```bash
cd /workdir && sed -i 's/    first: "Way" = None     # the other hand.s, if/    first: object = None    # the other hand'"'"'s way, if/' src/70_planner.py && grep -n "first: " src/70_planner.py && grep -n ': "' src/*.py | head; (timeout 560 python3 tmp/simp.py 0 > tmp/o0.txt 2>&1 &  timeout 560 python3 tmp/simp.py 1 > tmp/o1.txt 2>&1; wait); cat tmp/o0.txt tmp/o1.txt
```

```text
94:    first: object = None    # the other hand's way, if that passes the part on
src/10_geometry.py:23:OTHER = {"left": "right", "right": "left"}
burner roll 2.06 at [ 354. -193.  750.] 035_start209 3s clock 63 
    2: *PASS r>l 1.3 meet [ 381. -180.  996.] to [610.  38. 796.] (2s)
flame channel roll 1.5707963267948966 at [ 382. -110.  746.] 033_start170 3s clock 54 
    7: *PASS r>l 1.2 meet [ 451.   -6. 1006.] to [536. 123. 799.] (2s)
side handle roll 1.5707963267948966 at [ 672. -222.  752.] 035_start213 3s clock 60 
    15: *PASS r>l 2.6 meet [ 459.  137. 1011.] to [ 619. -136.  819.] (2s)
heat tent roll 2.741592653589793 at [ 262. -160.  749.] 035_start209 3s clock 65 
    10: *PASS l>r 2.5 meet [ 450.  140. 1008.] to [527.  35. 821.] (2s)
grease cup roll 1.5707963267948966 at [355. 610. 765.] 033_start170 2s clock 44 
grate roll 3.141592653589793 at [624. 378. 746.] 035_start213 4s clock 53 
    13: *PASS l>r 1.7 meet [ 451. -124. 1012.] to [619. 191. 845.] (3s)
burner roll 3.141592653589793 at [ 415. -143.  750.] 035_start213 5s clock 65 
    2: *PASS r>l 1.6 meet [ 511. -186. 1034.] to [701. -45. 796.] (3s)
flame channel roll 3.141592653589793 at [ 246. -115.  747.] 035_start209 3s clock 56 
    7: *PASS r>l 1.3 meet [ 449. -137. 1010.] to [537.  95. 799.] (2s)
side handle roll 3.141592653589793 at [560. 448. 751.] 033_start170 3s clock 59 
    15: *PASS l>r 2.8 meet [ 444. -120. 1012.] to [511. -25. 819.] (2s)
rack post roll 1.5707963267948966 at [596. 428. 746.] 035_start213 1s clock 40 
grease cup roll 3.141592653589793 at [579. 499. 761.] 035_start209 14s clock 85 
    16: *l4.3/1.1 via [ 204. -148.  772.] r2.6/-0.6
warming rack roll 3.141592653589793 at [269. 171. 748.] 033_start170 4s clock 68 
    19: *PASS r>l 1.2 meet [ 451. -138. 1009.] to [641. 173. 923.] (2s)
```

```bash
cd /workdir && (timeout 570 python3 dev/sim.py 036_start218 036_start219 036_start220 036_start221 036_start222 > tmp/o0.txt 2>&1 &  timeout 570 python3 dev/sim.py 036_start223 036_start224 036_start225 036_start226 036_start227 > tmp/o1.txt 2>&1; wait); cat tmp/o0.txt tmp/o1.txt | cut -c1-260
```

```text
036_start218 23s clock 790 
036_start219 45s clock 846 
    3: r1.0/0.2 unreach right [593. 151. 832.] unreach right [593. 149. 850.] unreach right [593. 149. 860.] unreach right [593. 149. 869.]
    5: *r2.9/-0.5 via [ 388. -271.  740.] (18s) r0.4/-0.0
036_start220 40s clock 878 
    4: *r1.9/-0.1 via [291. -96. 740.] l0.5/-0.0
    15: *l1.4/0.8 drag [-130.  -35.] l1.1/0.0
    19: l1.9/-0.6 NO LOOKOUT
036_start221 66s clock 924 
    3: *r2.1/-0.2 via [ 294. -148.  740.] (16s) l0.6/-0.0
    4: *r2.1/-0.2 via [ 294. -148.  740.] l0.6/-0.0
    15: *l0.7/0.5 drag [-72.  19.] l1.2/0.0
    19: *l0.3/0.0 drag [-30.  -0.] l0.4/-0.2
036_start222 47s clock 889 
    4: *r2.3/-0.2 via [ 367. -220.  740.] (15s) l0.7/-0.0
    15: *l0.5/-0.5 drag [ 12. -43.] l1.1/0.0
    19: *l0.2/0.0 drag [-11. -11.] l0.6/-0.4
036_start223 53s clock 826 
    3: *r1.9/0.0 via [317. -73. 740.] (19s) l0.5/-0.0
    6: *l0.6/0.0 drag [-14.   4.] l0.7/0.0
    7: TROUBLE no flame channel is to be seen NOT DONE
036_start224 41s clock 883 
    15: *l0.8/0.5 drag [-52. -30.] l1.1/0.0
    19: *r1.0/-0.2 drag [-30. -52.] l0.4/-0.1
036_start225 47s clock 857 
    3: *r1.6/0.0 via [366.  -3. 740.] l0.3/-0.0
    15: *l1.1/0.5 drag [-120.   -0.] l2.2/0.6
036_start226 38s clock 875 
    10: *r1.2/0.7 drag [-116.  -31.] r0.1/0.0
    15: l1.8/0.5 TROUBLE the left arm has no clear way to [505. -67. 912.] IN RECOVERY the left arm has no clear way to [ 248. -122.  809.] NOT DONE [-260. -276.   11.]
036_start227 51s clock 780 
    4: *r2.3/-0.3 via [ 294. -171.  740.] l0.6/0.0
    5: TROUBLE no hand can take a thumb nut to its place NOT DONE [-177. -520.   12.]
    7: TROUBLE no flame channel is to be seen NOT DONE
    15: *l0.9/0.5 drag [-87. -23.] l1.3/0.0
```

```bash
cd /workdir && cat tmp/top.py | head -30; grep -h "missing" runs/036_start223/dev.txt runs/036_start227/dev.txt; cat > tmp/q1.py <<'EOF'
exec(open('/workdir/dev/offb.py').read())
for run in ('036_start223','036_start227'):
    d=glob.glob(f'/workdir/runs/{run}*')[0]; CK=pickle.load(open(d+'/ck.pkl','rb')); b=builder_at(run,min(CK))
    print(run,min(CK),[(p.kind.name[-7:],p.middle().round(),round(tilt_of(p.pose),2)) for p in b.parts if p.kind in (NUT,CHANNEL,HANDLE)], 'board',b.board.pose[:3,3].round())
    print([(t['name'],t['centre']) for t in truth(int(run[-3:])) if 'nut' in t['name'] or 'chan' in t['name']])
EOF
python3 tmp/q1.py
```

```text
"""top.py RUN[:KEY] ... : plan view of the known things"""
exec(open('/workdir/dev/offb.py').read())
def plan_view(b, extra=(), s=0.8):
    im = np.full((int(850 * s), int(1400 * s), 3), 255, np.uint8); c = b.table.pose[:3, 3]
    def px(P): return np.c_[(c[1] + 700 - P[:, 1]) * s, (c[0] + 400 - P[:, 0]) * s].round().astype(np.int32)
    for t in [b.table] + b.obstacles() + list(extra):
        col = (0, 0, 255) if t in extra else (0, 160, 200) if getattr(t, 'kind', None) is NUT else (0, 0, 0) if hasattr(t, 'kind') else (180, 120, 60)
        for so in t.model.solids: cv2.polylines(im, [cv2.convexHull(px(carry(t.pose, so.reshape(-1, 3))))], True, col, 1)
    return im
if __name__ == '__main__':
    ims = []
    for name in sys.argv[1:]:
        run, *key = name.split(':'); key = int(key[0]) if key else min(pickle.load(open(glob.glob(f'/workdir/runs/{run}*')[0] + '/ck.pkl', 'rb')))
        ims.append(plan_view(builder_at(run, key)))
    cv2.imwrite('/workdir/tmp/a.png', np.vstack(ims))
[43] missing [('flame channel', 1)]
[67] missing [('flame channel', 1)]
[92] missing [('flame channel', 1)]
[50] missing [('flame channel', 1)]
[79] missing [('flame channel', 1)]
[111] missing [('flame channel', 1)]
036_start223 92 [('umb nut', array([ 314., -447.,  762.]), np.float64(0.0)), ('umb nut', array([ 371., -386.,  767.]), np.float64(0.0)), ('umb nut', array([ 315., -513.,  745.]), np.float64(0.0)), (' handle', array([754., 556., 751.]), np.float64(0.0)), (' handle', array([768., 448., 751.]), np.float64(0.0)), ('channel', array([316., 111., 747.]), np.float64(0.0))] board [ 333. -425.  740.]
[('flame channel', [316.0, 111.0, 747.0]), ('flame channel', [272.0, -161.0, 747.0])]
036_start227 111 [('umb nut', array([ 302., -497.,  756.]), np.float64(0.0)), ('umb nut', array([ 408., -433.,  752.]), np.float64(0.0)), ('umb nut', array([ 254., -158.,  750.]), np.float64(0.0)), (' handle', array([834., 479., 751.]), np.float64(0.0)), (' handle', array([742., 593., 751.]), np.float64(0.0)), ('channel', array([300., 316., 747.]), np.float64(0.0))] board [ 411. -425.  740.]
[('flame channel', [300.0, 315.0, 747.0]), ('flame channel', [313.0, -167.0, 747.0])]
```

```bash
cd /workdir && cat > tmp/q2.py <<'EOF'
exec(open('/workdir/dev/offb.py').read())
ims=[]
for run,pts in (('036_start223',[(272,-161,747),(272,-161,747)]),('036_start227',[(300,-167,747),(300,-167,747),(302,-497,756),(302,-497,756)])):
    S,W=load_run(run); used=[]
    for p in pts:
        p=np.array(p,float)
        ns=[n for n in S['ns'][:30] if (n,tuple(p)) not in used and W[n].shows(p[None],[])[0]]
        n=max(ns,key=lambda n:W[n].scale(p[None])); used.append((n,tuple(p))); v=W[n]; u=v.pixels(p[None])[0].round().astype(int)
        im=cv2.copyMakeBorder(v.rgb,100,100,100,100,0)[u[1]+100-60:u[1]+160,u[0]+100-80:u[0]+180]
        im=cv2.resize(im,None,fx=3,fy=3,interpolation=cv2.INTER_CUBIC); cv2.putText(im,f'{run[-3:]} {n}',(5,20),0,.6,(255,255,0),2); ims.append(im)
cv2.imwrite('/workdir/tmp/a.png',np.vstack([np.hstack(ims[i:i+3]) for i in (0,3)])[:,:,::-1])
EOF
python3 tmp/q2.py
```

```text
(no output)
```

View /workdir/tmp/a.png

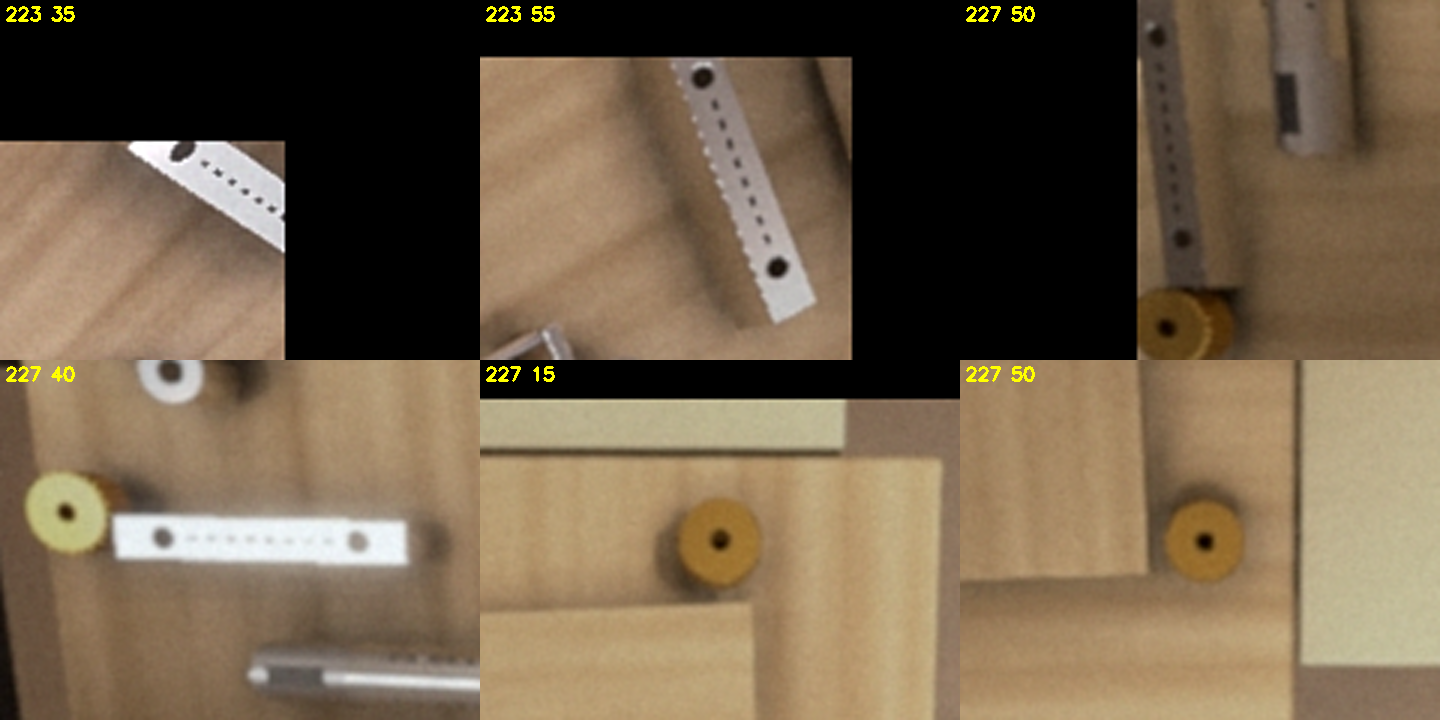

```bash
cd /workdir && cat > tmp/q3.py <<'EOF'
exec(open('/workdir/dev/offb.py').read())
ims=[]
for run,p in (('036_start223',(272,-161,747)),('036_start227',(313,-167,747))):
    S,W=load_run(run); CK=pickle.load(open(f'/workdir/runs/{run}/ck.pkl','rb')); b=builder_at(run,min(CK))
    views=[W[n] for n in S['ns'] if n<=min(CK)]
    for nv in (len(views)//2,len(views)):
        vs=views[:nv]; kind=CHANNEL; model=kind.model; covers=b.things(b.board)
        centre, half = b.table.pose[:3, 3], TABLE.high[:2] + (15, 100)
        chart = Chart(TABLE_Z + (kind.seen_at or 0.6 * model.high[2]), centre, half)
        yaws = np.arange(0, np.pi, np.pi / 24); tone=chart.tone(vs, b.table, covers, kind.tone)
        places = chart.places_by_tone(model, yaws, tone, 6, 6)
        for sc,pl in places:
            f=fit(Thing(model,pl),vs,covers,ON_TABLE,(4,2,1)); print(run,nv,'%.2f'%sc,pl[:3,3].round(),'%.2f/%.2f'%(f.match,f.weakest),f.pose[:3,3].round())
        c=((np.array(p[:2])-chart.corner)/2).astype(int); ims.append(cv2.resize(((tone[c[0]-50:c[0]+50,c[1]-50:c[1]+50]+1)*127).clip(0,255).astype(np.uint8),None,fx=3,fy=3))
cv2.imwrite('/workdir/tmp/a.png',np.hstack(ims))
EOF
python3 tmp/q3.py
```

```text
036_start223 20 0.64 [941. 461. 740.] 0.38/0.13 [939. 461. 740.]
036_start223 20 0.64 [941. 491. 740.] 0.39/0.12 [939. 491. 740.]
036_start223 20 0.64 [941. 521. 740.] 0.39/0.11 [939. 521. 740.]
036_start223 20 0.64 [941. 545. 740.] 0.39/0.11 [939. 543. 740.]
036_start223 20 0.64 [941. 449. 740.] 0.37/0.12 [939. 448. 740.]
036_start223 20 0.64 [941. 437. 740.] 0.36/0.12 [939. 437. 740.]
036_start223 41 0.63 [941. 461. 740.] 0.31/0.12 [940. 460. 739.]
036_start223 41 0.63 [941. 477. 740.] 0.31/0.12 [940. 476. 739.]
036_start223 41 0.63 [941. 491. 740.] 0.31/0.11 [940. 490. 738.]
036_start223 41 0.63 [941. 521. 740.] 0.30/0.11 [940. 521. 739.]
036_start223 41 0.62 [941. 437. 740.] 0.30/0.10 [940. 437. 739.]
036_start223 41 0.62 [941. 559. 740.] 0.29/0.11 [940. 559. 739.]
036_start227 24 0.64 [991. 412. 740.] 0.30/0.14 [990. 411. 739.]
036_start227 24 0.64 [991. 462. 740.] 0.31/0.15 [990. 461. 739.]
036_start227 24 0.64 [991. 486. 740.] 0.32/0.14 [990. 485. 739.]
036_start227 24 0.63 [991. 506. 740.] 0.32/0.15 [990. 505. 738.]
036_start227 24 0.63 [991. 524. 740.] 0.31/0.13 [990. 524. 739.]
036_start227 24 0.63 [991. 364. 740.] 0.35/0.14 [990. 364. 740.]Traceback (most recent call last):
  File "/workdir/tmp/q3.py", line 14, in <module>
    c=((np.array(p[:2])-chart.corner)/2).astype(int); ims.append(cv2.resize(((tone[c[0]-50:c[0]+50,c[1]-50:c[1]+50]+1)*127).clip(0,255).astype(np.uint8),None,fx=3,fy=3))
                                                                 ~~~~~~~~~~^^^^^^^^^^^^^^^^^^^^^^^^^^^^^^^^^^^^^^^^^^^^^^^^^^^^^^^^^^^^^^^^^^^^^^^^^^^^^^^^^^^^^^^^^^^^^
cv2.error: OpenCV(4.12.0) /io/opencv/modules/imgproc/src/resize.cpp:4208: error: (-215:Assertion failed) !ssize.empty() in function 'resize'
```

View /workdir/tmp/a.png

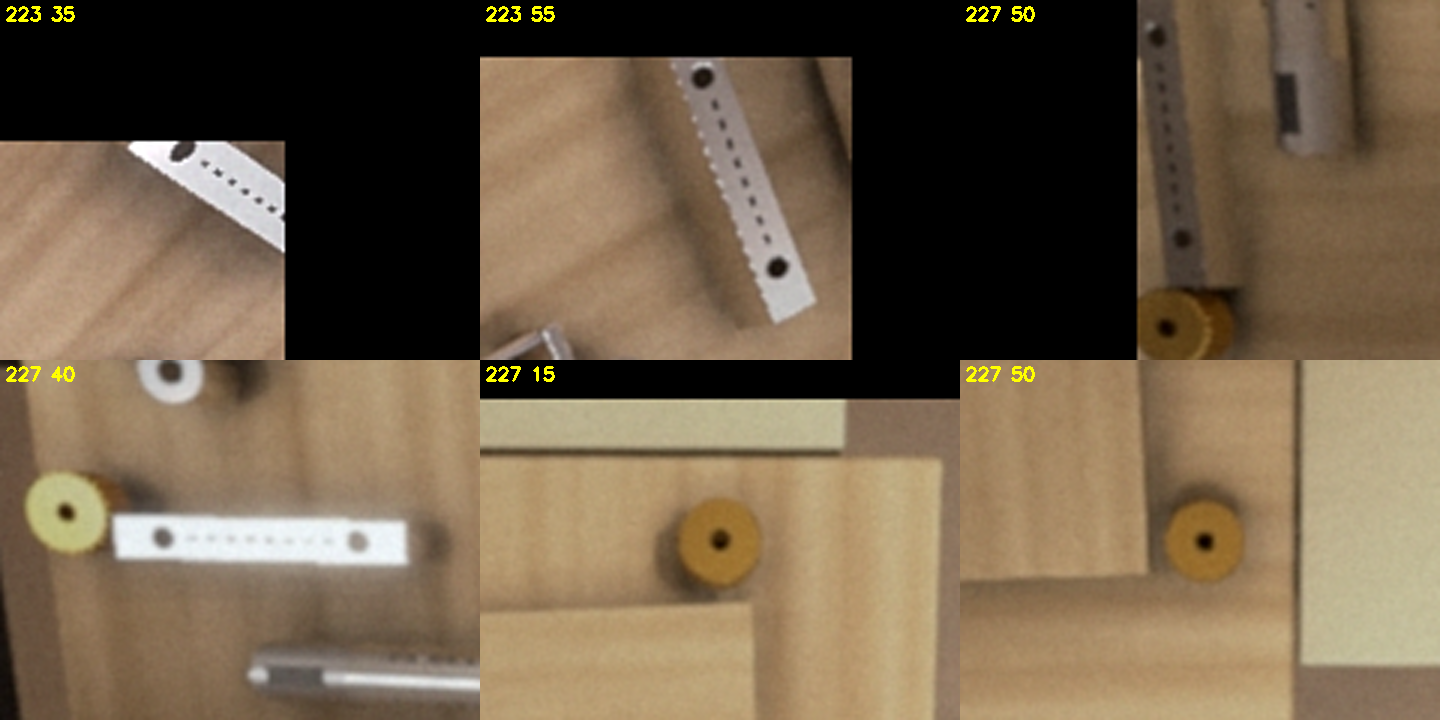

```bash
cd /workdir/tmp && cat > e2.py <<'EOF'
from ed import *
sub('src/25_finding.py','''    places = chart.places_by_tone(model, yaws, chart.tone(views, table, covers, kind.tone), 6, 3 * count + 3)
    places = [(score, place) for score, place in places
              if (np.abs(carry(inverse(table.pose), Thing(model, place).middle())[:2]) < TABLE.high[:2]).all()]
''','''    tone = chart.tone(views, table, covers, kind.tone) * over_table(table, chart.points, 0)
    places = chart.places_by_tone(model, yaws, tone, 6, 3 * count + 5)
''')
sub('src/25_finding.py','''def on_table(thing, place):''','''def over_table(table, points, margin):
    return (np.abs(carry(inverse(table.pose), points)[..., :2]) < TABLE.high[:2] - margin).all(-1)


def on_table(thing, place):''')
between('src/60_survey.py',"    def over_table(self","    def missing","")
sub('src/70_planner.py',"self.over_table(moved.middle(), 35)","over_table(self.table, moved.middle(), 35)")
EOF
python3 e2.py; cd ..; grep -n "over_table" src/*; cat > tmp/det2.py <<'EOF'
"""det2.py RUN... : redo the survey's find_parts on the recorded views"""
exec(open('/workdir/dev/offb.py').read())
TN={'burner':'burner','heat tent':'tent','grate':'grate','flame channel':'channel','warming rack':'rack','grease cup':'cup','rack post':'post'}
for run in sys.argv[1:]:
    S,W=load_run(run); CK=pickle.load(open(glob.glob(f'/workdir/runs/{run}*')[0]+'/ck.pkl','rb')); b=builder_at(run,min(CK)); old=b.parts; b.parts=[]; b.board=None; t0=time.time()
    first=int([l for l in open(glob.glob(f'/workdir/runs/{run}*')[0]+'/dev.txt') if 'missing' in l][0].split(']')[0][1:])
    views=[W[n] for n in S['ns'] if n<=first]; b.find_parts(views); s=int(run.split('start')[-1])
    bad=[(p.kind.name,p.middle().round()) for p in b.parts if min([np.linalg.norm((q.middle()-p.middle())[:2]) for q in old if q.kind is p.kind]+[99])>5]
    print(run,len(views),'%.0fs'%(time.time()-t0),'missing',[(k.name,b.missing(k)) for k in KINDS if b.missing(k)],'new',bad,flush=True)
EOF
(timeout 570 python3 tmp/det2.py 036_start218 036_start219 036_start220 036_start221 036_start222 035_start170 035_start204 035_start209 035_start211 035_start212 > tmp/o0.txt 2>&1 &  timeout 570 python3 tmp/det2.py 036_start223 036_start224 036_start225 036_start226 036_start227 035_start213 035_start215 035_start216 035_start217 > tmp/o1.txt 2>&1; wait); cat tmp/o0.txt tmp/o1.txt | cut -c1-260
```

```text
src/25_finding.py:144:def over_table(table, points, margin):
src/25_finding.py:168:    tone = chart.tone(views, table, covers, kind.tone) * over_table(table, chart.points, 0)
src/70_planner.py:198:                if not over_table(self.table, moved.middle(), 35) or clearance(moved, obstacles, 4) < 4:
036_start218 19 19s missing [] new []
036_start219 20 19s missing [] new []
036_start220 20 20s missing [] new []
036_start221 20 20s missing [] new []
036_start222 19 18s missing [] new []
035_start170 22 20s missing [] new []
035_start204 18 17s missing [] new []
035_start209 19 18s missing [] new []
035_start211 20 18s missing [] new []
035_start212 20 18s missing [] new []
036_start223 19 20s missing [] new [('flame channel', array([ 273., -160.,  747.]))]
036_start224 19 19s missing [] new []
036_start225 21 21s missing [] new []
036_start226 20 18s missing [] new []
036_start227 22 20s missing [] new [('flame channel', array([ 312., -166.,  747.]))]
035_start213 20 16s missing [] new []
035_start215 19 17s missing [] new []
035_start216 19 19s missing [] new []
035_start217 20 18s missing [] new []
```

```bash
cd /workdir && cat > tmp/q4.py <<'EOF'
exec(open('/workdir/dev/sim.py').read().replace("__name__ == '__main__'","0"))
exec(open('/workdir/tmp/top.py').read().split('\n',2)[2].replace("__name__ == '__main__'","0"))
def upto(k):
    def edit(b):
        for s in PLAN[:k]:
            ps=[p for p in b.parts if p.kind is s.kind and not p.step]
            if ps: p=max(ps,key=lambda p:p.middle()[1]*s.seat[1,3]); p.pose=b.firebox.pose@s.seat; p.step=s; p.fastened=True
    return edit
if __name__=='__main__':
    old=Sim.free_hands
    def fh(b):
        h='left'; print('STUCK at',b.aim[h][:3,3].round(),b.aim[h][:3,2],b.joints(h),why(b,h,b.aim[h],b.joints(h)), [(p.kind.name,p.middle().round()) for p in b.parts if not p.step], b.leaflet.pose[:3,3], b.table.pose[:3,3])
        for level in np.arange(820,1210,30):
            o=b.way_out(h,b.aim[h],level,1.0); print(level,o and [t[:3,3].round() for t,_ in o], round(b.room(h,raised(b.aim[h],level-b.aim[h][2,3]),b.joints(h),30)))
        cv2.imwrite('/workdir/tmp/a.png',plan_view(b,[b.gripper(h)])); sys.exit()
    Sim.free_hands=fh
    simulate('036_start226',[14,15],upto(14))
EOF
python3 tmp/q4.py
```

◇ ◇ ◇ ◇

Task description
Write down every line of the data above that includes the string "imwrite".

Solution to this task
    cv2.imwrite('/workdir/tmp/a.png', np.vstack(ims))
cv2.imwrite('/workdir/tmp/a.png',np.vstack([np.hstack(ims[i:i+3]) for i in (0,3)])[:,:,::-1])
cv2.imwrite('/workdir/tmp/a.png',np.hstack(ims))
        cv2.imwrite('/workdir/tmp/a.png',plan_view(b,[b.gripper(h)])); sys.exit()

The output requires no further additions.